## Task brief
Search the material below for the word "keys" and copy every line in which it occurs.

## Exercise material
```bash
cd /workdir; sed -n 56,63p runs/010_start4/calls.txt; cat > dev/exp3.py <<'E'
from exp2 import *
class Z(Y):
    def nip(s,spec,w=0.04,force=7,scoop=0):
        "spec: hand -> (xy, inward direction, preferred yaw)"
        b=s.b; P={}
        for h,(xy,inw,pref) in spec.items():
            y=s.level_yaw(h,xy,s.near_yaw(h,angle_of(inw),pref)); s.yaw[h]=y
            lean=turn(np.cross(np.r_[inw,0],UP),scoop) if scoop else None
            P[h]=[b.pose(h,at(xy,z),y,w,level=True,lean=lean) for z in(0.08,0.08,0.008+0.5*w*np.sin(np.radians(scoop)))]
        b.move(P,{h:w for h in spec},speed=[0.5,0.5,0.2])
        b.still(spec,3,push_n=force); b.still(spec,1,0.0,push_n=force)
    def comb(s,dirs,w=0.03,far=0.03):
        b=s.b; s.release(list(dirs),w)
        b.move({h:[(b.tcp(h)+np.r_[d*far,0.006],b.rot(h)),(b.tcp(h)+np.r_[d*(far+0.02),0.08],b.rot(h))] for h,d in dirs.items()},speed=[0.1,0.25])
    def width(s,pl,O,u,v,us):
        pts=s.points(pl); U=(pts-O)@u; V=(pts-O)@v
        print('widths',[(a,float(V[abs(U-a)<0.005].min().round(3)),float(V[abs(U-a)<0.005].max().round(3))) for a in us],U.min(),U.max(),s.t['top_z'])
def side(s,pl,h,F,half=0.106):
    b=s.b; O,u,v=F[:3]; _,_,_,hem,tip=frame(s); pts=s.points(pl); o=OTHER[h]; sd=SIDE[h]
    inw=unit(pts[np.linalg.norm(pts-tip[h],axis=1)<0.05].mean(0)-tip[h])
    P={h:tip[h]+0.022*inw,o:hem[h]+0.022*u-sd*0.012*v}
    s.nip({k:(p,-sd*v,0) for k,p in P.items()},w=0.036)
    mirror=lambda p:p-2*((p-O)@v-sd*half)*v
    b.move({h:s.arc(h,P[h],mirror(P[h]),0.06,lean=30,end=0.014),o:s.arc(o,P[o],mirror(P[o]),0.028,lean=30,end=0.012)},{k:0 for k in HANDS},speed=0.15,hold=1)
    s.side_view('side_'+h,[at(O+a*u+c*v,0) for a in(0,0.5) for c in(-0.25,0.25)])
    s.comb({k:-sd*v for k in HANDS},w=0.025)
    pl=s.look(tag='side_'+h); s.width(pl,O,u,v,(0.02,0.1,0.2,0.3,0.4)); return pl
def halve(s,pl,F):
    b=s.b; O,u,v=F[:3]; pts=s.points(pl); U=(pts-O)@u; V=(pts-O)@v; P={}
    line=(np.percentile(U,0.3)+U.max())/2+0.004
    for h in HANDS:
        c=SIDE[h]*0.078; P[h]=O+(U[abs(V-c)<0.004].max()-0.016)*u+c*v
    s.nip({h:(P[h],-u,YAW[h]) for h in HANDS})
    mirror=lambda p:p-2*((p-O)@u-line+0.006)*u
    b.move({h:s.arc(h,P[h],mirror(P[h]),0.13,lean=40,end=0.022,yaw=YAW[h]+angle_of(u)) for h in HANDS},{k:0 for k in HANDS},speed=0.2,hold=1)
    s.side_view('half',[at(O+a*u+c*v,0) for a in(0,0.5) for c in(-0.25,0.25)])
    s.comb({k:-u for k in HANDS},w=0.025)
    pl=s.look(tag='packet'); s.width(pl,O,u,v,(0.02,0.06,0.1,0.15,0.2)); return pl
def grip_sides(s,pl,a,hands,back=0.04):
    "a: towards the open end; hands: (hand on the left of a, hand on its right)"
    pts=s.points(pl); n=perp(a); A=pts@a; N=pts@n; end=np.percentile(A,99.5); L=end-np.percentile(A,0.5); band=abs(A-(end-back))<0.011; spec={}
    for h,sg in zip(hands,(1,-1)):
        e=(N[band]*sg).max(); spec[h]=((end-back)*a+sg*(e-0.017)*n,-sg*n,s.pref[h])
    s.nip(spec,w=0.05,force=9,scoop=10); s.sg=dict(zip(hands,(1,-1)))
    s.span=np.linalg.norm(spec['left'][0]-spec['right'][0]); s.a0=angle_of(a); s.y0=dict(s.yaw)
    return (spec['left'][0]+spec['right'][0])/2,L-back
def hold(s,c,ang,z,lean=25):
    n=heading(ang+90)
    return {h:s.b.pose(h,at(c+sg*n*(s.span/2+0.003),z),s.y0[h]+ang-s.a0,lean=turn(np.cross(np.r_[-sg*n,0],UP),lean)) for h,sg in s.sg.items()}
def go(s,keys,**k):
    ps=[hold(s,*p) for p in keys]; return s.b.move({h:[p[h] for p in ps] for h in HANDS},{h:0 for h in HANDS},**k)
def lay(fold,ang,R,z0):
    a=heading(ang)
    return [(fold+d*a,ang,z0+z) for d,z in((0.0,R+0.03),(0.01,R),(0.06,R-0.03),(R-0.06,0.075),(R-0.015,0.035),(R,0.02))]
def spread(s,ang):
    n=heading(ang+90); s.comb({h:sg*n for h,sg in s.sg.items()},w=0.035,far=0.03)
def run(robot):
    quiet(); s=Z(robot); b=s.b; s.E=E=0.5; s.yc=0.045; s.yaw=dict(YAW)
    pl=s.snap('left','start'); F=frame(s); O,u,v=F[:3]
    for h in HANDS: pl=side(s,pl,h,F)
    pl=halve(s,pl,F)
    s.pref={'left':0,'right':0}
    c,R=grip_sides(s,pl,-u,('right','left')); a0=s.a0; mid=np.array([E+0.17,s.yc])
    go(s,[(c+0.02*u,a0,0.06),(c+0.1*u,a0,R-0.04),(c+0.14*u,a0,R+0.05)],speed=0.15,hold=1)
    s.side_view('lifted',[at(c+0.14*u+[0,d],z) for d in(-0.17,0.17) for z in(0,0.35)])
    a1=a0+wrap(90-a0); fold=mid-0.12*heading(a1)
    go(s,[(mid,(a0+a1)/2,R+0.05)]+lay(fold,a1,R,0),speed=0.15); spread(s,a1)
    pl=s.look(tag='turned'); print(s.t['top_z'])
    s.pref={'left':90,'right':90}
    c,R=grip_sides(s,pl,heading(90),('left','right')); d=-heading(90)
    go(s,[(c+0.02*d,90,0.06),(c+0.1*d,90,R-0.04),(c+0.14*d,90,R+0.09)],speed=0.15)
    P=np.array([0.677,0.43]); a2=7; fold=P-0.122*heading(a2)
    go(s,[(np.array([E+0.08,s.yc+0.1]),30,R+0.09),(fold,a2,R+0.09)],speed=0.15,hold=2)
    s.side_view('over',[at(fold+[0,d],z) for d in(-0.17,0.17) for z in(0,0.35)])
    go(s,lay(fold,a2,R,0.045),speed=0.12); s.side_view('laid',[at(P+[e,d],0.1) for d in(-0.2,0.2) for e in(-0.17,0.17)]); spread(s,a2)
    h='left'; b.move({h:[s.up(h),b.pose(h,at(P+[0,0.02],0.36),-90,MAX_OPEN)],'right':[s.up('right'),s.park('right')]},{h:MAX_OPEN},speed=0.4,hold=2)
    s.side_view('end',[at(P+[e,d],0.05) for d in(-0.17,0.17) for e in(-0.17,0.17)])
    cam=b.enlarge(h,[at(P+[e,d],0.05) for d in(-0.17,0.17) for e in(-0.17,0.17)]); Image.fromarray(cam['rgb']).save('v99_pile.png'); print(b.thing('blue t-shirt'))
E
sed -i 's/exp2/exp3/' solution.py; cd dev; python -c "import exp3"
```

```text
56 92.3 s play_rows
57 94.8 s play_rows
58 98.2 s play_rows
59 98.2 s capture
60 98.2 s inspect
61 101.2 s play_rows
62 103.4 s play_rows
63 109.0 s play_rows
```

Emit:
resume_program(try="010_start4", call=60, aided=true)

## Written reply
def go(s,keys,**k):
    ps=[hold(s,*p) for p in keys]; return s.b.move({h:[p[h] for p in ps] for h in HANDS},{h:0 for h in HANDS},**k)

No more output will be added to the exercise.